Musician Fliss Gorst is all set for a warm home-coming when she brings her six-piece swing band to play at the Jazz Jurassica festival in Lyme Regis.

The festival will be held over the Spring Bank Holiday weekend at the Marine Theatre, Lyme Regis, and Fliss, who went to school in Lyme, will perform on Friday, May 25 at 8pm.

May’s event comes hot on the heels of Fliss's sell out show at Seaton’s Gateway last year. As a former student of Woodroffe School’s music department in Lyme Regis, she’ll play in the town which did so much to nurture her musical talent. She returns not only with a top-class band of musicians plus a couple of vocal powerhouses in tow but as one of the few female bandleaders in the country and a debut album in the iTunes jazz chart.

Fliss was born and brought up in Axminster but now lives in London. Acquiring her first saxophone at the tender age of 14, she soon found herself playing in local jazz bands. She studied at Exeter College and then the Birmingham Conservatoire where the jazz bug began to bite.

She said: “I was enrolled on a classical course, but I was attracted to jazz where there was more scope to express yourself creatively, but the jazz course was full of boys, who had bags of confidence - it was a bit intimidating. Afterwards I worked on cruise ships for three and half years, playing every day with a variety of musicians, and then made the big move to London”.

Initially she set up Jivestar, a jive and rock and roll band “but I guess my tastes have changed somewhat since then. I don’t want to be pigeonholed by a band title”. The move from Jivestar to Fliss Gorst Band signals more than just a name change. It’s a sign of a growing confidence in her own arrangements and compositions that has led to a successful debut album, The Place for Me, released in March.

“The title represents my inner struggle with my love for London and my home county of Devon. I wouldn’t be able to live the life I live without my connection to either of these places. My parent’s house in Axminster is my regular bolt hole to escape city life”.

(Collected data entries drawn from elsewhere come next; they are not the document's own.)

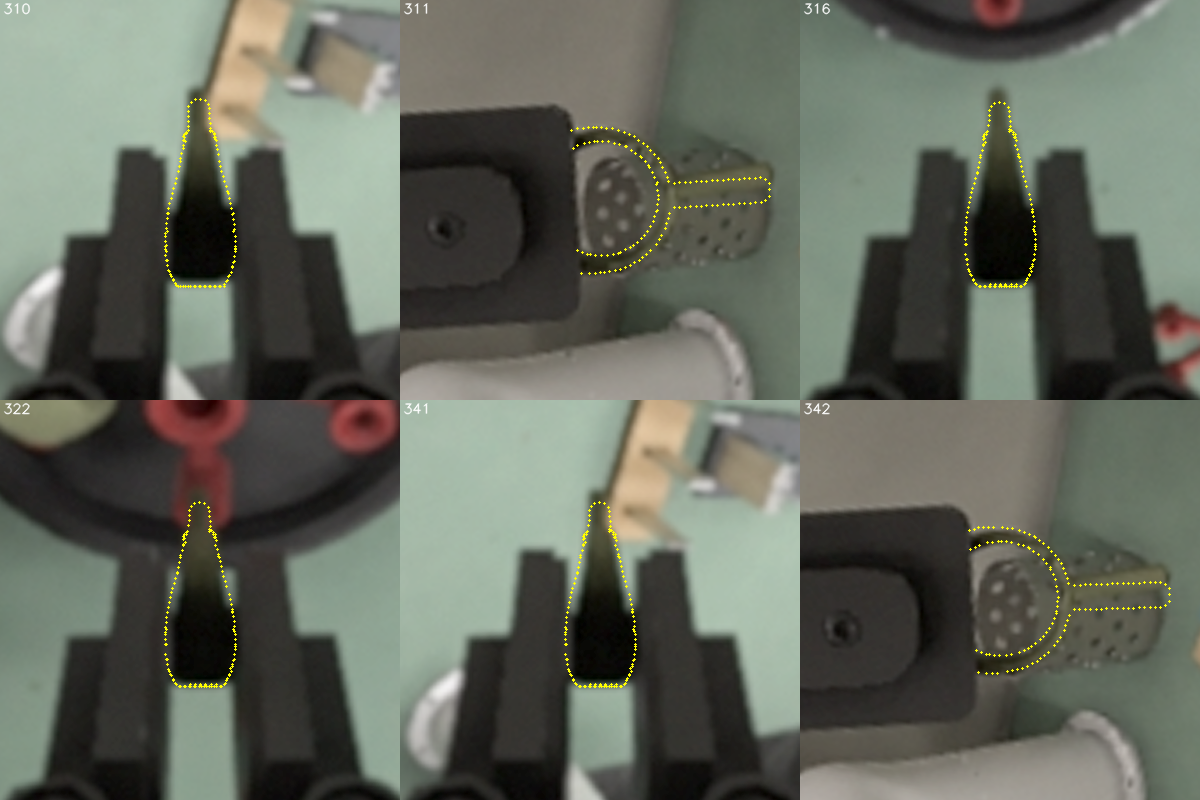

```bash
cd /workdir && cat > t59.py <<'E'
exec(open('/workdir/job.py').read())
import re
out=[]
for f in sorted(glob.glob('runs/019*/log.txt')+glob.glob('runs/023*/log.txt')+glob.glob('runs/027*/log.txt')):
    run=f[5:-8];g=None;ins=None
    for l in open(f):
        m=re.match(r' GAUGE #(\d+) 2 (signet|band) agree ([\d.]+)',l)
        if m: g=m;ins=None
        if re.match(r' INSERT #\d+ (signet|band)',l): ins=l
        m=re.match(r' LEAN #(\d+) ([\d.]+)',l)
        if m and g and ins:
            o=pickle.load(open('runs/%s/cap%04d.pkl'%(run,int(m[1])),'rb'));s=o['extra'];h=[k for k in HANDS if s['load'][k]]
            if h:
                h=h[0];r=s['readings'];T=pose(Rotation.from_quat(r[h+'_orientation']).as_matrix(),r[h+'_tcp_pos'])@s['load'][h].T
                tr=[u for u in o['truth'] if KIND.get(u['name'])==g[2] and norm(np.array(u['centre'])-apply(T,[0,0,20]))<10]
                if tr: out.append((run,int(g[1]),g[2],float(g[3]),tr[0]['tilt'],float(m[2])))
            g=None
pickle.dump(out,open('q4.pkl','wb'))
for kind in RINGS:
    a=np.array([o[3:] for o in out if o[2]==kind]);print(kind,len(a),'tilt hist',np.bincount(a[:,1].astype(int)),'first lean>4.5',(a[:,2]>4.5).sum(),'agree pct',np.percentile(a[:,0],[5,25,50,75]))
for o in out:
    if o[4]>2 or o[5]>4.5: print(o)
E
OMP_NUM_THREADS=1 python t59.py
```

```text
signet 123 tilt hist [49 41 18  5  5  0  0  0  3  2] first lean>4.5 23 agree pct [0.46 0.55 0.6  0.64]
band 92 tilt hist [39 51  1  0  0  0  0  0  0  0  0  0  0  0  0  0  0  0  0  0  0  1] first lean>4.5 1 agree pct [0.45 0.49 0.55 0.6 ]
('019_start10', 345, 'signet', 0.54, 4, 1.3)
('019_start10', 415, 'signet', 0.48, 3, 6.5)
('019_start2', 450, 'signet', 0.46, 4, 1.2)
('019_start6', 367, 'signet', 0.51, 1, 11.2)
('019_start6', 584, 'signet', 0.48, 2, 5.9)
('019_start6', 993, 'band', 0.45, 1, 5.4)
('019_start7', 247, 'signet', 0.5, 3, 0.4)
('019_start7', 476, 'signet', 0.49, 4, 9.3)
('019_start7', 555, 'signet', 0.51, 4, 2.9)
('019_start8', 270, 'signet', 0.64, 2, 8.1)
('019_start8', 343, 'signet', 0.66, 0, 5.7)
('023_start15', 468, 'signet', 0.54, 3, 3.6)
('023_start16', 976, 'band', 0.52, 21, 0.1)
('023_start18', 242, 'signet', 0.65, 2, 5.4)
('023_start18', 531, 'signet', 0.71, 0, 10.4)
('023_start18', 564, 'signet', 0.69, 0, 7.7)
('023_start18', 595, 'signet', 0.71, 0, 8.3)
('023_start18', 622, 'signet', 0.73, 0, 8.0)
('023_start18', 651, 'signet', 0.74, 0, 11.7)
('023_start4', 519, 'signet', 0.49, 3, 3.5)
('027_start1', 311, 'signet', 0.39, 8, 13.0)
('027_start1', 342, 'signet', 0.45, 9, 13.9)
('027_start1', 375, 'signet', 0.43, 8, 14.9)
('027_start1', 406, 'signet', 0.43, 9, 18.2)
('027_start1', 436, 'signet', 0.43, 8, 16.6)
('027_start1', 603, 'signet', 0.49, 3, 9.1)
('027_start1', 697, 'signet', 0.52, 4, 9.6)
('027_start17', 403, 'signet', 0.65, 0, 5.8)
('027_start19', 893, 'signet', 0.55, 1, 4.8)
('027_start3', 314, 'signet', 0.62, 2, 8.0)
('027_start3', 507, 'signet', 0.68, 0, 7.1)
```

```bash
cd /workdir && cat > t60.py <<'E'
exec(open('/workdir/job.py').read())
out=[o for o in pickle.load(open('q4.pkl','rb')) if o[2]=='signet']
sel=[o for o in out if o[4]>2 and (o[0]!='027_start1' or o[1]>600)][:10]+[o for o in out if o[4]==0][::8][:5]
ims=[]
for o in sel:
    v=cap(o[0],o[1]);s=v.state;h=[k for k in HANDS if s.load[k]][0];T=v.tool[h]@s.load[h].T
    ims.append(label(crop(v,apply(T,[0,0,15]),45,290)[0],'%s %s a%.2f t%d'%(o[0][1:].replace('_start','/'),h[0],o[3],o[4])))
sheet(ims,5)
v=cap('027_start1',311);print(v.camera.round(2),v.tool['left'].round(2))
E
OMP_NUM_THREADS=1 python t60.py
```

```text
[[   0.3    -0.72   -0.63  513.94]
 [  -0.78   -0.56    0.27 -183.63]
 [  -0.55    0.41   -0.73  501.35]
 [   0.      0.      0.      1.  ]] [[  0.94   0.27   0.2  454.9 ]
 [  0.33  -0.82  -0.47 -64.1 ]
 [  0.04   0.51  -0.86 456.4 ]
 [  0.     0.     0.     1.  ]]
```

The pressure-cooker life in London where Fliss combines playing and teaching leave little time for rest and recuperation. She’s one of the few successful female bandleaders in a male-dominated profession. For this you have to be a very talented musician in your own right and possess a steely single-mindedness to win over your male colleagues. It’s a challenge she pulls it off with charm and aplomb. As she herself says “you have to balance being assertive and someone musicians want to be around. You need to earn their respect as well as their friendship”.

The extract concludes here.